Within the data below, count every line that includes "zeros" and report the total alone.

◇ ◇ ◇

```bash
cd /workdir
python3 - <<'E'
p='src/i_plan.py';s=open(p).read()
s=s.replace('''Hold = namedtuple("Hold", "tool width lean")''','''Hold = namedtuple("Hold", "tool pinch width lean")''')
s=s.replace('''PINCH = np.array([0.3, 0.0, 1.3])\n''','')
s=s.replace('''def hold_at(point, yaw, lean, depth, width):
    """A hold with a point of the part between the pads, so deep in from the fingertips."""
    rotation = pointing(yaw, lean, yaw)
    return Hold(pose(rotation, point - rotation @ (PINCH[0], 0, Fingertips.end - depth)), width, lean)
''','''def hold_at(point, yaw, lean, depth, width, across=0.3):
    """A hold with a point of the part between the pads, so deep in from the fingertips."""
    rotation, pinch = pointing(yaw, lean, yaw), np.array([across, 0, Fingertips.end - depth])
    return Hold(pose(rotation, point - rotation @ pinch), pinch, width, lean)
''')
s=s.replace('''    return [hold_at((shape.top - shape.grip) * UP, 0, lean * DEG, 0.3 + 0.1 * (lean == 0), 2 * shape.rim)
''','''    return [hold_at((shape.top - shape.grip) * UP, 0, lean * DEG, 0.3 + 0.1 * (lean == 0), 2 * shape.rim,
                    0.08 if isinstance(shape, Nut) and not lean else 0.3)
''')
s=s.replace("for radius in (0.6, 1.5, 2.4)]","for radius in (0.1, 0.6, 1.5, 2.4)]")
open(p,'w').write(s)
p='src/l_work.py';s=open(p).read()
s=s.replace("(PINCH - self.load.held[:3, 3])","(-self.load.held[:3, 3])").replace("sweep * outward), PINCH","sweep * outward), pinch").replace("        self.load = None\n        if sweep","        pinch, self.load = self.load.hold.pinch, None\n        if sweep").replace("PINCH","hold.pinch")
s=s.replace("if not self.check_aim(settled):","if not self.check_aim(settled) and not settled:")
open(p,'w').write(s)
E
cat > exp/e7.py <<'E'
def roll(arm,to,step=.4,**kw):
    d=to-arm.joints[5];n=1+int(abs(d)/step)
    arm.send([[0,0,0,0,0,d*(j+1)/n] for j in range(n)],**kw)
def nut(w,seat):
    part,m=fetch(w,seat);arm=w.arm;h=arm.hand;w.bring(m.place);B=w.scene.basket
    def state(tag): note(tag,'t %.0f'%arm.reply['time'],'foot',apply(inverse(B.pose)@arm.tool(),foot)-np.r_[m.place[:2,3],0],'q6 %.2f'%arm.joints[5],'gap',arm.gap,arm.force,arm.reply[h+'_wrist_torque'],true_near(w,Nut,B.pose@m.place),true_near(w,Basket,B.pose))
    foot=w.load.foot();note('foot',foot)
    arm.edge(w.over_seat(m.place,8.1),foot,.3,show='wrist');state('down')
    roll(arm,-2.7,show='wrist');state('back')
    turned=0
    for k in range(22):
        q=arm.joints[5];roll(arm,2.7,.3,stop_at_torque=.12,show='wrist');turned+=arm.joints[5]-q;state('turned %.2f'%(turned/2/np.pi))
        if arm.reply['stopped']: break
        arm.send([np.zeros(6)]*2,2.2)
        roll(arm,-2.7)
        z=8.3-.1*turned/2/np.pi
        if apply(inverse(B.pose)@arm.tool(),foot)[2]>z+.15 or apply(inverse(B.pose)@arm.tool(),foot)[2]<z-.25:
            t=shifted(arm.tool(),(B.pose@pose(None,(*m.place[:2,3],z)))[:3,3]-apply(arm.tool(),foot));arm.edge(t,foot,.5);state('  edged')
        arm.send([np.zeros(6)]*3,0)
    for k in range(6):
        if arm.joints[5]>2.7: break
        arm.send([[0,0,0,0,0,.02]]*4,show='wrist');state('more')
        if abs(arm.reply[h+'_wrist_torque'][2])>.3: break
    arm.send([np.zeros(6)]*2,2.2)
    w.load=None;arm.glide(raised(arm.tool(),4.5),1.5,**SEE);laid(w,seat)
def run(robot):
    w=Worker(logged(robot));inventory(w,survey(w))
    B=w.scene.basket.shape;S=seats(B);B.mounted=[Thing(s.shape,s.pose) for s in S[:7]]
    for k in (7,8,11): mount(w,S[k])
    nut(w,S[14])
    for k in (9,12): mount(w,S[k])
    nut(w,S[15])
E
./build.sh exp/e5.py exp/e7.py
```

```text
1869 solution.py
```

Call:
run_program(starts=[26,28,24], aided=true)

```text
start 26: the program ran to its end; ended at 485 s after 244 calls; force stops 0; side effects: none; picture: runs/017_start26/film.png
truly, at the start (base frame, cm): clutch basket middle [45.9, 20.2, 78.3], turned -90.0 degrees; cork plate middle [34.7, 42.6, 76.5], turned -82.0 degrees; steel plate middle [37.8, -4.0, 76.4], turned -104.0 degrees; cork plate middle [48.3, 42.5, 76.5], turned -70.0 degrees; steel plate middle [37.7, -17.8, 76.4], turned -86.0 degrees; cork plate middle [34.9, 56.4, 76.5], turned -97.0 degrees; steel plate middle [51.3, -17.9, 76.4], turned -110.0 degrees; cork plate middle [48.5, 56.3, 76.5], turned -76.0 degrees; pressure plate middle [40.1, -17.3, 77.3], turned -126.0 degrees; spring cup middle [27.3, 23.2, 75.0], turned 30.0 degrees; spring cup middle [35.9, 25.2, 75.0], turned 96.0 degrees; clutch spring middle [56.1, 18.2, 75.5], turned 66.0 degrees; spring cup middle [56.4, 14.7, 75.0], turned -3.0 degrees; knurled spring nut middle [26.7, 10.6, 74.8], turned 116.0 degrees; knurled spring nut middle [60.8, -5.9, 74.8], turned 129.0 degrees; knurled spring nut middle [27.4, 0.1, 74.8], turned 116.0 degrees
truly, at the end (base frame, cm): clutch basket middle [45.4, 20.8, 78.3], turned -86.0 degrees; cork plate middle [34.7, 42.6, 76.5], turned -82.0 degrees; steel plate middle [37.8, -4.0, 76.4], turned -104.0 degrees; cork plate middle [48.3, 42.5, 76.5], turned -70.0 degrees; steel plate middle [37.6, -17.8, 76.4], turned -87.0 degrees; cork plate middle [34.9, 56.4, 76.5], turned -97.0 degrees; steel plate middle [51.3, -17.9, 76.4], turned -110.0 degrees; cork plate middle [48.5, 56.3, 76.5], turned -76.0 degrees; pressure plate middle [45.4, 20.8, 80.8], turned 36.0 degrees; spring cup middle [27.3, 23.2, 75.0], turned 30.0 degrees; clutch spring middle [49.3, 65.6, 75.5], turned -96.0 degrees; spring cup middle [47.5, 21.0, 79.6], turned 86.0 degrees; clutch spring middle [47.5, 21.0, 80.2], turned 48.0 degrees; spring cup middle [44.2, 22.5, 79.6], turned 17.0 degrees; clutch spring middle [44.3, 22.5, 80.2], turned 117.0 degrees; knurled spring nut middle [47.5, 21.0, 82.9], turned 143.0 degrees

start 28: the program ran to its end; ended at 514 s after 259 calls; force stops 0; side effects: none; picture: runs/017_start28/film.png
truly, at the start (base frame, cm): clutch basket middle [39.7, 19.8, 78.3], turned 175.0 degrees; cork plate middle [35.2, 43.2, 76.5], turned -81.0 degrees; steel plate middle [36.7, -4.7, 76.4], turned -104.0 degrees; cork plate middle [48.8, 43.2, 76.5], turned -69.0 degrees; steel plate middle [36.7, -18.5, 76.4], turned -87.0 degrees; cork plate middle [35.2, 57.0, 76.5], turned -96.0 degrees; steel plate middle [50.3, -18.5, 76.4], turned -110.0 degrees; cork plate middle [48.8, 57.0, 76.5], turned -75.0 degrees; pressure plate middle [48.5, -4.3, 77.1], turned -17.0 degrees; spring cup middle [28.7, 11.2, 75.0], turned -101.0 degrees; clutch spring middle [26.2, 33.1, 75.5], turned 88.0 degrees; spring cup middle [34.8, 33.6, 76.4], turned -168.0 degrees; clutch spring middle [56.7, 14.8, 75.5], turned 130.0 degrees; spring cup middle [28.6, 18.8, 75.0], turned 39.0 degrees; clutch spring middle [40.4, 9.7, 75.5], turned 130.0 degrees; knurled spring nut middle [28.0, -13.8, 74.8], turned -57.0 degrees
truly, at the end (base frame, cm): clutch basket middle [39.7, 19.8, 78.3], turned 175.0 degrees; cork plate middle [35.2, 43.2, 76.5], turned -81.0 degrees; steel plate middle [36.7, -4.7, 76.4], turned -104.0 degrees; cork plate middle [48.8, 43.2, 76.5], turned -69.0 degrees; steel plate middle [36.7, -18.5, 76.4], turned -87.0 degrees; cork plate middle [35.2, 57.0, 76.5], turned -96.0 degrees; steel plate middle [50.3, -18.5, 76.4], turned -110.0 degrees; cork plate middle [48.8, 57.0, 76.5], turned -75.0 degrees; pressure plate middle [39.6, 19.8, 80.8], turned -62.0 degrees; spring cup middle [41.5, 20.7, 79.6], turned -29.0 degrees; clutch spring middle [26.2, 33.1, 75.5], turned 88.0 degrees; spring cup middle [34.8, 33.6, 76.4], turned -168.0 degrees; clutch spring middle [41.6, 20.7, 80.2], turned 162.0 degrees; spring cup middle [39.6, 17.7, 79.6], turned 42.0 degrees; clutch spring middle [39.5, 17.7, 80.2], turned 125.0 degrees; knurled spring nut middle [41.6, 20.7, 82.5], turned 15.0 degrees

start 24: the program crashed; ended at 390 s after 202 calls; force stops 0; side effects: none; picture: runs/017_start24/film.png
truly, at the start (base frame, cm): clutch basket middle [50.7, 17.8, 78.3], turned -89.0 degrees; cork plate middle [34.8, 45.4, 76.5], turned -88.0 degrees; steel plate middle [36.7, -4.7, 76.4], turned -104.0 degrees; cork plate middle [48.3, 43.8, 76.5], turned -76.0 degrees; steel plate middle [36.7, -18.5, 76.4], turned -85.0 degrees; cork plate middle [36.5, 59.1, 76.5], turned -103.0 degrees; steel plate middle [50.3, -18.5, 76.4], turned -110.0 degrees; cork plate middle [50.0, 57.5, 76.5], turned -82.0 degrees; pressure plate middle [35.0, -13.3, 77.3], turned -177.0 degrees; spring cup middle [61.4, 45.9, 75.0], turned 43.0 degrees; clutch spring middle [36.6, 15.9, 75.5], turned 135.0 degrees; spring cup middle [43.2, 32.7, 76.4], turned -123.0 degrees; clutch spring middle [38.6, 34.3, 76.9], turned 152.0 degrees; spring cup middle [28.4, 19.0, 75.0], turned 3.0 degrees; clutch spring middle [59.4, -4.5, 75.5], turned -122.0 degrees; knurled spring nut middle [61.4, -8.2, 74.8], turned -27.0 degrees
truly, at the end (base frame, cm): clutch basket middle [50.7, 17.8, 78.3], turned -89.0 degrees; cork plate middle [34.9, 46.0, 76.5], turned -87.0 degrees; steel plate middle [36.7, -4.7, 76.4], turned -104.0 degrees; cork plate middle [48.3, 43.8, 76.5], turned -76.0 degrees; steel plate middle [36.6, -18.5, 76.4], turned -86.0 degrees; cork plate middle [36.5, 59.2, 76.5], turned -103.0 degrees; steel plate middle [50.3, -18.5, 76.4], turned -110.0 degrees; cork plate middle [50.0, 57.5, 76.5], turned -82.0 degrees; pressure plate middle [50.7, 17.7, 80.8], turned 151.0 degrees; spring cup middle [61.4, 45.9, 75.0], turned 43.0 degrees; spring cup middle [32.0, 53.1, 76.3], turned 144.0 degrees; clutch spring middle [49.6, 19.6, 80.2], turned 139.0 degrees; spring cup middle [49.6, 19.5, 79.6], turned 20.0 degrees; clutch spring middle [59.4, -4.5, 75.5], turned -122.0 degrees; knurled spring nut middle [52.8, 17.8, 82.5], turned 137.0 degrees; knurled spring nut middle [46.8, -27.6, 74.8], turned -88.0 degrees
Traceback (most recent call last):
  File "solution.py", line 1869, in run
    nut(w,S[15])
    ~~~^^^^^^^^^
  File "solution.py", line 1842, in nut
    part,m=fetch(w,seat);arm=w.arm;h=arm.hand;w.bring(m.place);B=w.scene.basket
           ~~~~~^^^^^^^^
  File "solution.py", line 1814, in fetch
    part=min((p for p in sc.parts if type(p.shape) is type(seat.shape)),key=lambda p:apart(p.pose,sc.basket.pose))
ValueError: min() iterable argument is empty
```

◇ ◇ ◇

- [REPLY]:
3